Saturday, May 09, 2009

Why YAHOO.util.Event.onContentReady is better than document.observe('dom:loaded')

I am doing a lot of heavy AJAX stuff in a project I am working on. I really like prototype, and was using document.observe('dom:loaded') to bootstrap my javascript. Using this method prevents the "operation aborted" error in IE and allows you to defer javascript processing until the DOM is fully loaded, making your web page seem load a bit faster for the user as well.

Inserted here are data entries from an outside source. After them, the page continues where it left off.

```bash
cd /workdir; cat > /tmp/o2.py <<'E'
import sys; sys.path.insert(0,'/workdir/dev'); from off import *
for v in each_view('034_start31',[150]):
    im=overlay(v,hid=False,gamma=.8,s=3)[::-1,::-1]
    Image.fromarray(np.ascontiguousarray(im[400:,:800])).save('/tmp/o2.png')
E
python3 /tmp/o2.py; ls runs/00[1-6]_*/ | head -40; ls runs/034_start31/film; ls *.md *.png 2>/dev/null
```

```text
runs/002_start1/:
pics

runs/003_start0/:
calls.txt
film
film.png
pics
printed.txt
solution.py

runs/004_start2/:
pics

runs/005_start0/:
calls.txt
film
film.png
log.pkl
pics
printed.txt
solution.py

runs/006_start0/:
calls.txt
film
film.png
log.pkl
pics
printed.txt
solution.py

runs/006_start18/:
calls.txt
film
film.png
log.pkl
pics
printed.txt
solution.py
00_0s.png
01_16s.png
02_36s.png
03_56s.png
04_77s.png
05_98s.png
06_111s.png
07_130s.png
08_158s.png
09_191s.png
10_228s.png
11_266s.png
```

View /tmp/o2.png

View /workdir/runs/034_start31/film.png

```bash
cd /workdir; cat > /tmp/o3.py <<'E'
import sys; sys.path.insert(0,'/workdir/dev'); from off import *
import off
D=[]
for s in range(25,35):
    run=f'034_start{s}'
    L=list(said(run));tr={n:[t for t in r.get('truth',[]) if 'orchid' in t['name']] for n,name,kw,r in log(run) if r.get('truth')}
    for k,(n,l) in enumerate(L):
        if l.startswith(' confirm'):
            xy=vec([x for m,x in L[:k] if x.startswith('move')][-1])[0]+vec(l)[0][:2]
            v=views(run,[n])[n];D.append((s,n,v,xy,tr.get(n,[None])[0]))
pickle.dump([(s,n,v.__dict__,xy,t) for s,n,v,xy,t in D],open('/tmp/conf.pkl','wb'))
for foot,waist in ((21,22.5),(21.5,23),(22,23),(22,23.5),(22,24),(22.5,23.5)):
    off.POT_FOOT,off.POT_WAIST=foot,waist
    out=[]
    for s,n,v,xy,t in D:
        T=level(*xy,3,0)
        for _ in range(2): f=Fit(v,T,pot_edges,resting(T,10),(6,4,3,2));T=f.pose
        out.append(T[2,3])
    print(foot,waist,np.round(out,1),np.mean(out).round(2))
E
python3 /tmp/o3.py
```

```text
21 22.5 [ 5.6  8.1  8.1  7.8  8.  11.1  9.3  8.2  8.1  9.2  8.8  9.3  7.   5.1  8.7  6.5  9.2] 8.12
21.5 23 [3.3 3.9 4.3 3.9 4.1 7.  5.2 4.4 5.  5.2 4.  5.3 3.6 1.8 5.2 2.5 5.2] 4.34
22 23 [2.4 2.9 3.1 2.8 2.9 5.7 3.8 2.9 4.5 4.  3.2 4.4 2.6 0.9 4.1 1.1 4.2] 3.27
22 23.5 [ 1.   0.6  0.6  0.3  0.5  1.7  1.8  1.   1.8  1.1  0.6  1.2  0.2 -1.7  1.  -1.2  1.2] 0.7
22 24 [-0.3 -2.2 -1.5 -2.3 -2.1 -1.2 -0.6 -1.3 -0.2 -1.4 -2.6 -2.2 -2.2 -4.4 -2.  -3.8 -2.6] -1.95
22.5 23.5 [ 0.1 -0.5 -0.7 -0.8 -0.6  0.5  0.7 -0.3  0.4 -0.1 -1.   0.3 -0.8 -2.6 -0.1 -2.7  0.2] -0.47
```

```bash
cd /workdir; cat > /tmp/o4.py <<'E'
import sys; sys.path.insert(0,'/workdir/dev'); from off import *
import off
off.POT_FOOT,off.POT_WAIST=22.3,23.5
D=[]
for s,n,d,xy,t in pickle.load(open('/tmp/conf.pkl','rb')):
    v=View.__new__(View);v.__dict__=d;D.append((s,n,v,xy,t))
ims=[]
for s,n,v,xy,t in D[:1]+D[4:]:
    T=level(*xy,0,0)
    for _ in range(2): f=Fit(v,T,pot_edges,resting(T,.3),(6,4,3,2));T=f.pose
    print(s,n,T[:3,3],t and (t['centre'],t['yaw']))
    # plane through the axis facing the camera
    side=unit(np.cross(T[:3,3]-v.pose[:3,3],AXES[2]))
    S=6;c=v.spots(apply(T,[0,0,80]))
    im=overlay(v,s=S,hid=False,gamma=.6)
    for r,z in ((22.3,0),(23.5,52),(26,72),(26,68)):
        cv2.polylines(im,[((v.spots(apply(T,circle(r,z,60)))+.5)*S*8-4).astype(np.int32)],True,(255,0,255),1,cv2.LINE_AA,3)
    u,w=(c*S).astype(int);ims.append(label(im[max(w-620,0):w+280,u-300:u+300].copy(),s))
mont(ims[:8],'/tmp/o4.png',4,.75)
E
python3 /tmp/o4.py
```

In this current project, I am loading up a web page in a DHTML dialog using a custom subclass of YUI's Dialog object. The sub-page I'm loading includes the document.observe('dom:loaded') bootstrapping code. Since this all happens on-page via AJAX, the dom:loaded event never gets called for the sub-page, so the sub-page never gets its Javascript bootstrapped!

YUI's YAHOO.util.Event.onContentReady is just like dom:loaded, but much more flexible. It can be called at any time (before or after the DOM is Ready) and will either fire immediately, or later on, once your requested content is detected. It does this by periodically scanning the DOM for your element for some # of seconds after being called.

In this case, it's a simple swap-out from document.observe('dom:loaded') to YAHOO.util.Event.onContentReady() and the problem is solved!

If you are doing absurd on-page AJAX and loading up other HTML+JS content in your app this technique could be a real life-saver.